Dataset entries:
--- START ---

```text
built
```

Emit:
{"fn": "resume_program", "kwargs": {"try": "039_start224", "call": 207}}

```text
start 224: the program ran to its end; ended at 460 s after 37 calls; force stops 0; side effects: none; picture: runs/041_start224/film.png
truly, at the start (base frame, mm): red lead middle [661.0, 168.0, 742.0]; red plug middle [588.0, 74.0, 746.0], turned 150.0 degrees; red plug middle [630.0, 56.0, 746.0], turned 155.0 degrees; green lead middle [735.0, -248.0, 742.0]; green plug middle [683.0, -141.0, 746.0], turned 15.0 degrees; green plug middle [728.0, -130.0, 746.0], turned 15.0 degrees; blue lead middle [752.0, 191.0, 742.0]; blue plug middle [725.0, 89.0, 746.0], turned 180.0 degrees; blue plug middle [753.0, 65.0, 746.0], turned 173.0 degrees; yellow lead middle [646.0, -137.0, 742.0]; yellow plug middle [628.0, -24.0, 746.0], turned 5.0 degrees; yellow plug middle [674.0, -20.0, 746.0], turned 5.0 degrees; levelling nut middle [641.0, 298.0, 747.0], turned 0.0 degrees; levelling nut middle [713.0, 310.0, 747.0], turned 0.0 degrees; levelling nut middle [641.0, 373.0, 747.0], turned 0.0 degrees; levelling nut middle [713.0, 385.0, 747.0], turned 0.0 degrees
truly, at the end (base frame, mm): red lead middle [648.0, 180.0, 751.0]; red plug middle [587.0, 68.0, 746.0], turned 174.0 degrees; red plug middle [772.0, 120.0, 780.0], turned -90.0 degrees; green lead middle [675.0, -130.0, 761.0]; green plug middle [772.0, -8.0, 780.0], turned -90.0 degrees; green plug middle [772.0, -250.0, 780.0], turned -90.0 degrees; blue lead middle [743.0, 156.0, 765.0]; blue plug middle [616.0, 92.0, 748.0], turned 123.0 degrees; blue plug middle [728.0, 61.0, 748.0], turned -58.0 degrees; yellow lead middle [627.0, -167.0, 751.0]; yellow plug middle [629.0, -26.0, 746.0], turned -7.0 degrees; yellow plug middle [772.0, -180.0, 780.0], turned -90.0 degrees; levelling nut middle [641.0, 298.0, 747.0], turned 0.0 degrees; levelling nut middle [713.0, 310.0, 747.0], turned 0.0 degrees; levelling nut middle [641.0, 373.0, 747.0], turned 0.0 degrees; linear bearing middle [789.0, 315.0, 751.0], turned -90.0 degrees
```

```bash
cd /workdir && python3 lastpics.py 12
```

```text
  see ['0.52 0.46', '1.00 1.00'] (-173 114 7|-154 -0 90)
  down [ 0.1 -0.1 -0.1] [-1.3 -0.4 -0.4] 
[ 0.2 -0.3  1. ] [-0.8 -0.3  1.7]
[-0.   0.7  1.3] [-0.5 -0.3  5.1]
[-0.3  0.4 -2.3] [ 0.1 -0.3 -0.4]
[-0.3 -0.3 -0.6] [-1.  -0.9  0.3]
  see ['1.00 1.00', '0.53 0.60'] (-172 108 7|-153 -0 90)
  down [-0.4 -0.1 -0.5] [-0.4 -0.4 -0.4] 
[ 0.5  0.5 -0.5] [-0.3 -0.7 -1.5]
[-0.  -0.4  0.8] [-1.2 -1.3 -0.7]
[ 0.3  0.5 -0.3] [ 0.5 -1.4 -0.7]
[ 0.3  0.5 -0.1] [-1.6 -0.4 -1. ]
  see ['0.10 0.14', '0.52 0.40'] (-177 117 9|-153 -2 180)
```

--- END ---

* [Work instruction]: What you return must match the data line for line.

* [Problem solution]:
```text
built
```

Emit:
{"fn": "resume_program", "kwargs": {"try": "039_start224", "call": 207}}

```text
start 224: the program ran to its end; ended at 460 s after 37 calls; force stops 0; side effects: none; picture: runs/041_start224/film.png
truly, at the start (base frame, mm): red lead middle [661.0, 168.0, 742.0]; red plug middle [588.0, 74.0, 746.0], turned 150.0 degrees; red plug middle [630.0, 56.0, 746.0], turned 155.0 degrees; green lead middle [735.0, -248.0, 742.0]; green plug middle [683.0, -141.0, 746.0], turned 15.0 degrees; green plug middle [728.0, -130.0, 746.0], turned 15.0 degrees; blue lead middle [752.0, 191.0, 742.0]; blue plug middle [725.0, 89.0, 746.0], turned 180.0 degrees; blue plug middle [753.0, 65.0, 746.0], turned 173.0 degrees; yellow lead middle [646.0, -137.0, 742.0]; yellow plug middle [628.0, -24.0, 746.0], turned 5.0 degrees; yellow plug middle [674.0, -20.0, 746.0], turned 5.0 degrees; levelling nut middle [641.0, 298.0, 747.0], turned 0.0 degrees; levelling nut middle [713.0, 310.0, 747.0], turned 0.0 degrees; levelling nut middle [641.0, 373.0, 747.0], turned 0.0 degrees; levelling nut middle [713.0, 385.0, 747.0], turned 0.0 degrees
truly, at the end (base frame, mm): red lead middle [648.0, 180.0, 751.0]; red plug middle [587.0, 68.0, 746.0], turned 174.0 degrees; red plug middle [772.0, 120.0, 780.0], turned -90.0 degrees; green lead middle [675.0, -130.0, 761.0]; green plug middle [772.0, -8.0, 780.0], turned -90.0 degrees; green plug middle [772.0, -250.0, 780.0], turned -90.0 degrees; blue lead middle [743.0, 156.0, 765.0]; blue plug middle [616.0, 92.0, 748.0], turned 123.0 degrees; blue plug middle [728.0, 61.0, 748.0], turned -58.0 degrees; yellow lead middle [627.0, -167.0, 751.0]; yellow plug middle [629.0, -26.0, 746.0], turned -7.0 degrees; yellow plug middle [772.0, -180.0, 780.0], turned -90.0 degrees; levelling nut middle [641.0, 298.0, 747.0], turned 0.0 degrees; levelling nut middle [713.0, 310.0, 747.0], turned 0.0 degrees; levelling nut middle [641.0, 373.0, 747.0], turned 0.0 degrees; linear bearing middle [789.0, 315.0, 751.0], turned -90.0 degrees
```

```bash
cd /workdir && python3 lastpics.py 12
```

```text
  see ['0.52 0.46', '1.00 1.00'] (-173 114 7|-154 -0 90)
  down [ 0.1 -0.1 -0.1] [-1.3 -0.4 -0.4] 
[ 0.2 -0.3  1. ] [-0.8 -0.3  1.7]
[-0.   0.7  1.3] [-0.5 -0.3  5.1]
[-0.3  0.4 -2.3] [ 0.1 -0.3 -0.4]
[-0.3 -0.3 -0.6] [-1.  -0.9  0.3]
  see ['1.00 1.00', '0.53 0.60'] (-172 108 7|-153 -0 90)
  down [-0.4 -0.1 -0.5] [-0.4 -0.4 -0.4] 
[ 0.5  0.5 -0.5] [-0.3 -0.7 -1.5]
[-0.  -0.4  0.8] [-1.2 -1.3 -0.7]
[ 0.3  0.5 -0.3] [ 0.5 -1.4 -0.7]
[ 0.3  0.5 -0.1] [-1.6 -0.4 -1. ]
  see ['0.10 0.14', '0.52 0.40'] (-177 117 9|-153 -2 180)
```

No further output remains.